United Nations: Joe Biden’s Deadly Withdrawal Could Leave a Million Afghan Children to Die

SURKH ROD, AFGHANISTAN - JULY 14: Children of families displaced by the Islamic State of Iraq and Syria -Khorasan (ISIS-K) play at their current home on July 14, 2017, in Surkh Rod District, Afghanistan. The families moved ten months ago from the Pachir wa Agam District when IS took control …
Andrew Renneisen/Getty Images

President Joe Biden’s deadly withdrawal could leave a million Afghan children to die from a lack of food and water, the United Nations Children’s Fund (UNICEF) warned Monday.

“It was a surprise for us how the former administration abandoned the government,” Taliban’s deputy information and culture minister Zabihullah Mujahid told the New York Times. “We were not fully prepared for that and are still trying to figure things out to manage the crisis and try to help people in any way possible.”

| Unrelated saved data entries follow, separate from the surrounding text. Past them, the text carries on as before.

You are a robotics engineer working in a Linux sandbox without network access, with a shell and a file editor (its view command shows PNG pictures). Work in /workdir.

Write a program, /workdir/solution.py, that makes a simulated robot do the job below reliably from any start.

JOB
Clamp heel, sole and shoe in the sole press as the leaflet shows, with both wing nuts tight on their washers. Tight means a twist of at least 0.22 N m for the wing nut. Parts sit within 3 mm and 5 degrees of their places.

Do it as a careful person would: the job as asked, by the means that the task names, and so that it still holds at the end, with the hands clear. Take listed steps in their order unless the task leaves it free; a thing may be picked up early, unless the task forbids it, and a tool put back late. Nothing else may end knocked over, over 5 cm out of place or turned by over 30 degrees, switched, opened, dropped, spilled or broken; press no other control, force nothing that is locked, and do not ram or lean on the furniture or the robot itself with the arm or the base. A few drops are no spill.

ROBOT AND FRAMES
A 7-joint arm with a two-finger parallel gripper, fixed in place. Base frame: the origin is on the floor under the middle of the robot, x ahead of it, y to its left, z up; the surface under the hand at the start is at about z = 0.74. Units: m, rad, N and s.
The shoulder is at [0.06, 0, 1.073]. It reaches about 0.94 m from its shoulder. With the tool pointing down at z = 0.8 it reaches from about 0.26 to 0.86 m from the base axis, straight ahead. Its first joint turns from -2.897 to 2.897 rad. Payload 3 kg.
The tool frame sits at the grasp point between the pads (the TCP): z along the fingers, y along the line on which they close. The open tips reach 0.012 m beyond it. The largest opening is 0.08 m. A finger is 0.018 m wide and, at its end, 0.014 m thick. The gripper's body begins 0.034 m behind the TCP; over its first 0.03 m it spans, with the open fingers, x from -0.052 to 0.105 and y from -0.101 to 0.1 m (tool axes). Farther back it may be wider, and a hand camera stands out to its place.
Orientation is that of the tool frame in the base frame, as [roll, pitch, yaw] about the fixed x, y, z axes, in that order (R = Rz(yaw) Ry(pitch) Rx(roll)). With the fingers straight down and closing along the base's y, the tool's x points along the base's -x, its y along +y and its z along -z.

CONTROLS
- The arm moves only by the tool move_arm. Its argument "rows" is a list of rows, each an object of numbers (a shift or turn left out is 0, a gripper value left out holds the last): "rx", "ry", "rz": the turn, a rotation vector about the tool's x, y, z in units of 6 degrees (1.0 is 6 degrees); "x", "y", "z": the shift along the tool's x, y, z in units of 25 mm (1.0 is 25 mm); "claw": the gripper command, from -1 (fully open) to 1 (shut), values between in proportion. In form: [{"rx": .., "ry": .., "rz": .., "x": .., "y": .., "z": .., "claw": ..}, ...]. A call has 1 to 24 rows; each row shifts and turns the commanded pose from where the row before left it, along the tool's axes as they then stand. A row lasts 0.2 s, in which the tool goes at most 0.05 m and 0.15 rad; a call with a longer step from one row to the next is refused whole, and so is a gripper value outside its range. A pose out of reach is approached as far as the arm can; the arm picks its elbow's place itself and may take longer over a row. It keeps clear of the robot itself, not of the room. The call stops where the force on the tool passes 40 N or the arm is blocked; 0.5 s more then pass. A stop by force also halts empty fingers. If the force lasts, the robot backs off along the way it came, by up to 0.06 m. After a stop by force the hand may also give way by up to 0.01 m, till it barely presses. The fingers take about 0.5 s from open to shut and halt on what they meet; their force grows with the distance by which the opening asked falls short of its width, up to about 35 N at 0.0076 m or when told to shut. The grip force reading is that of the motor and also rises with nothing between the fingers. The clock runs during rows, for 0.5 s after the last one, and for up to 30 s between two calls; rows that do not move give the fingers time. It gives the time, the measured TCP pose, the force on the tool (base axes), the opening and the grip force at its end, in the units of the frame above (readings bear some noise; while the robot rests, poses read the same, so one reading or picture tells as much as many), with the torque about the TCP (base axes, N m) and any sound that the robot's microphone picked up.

In response, the UNICEF agreed with Mujahid, indicating almost 10 million children will depend on foreign aid to live, as World Food Program revealed 40 percent of Afghan crops have been lost since Biden’s deadly withdrawal. And commodity prices are climbing. “Wheat has gone up by 25 percent, and the aid agency’s own food stock is expected to run out by the end of September,” the Times reports.

“Nearly 10 million girls and boys depend on humanitarian assistance just to survive,” Executive Director of UNICEF Henrietta H. Foresaid said at the U.N. conference in Geneva. “At least one million children will suffer from severe acute malnutrition this year and could die without treatment.”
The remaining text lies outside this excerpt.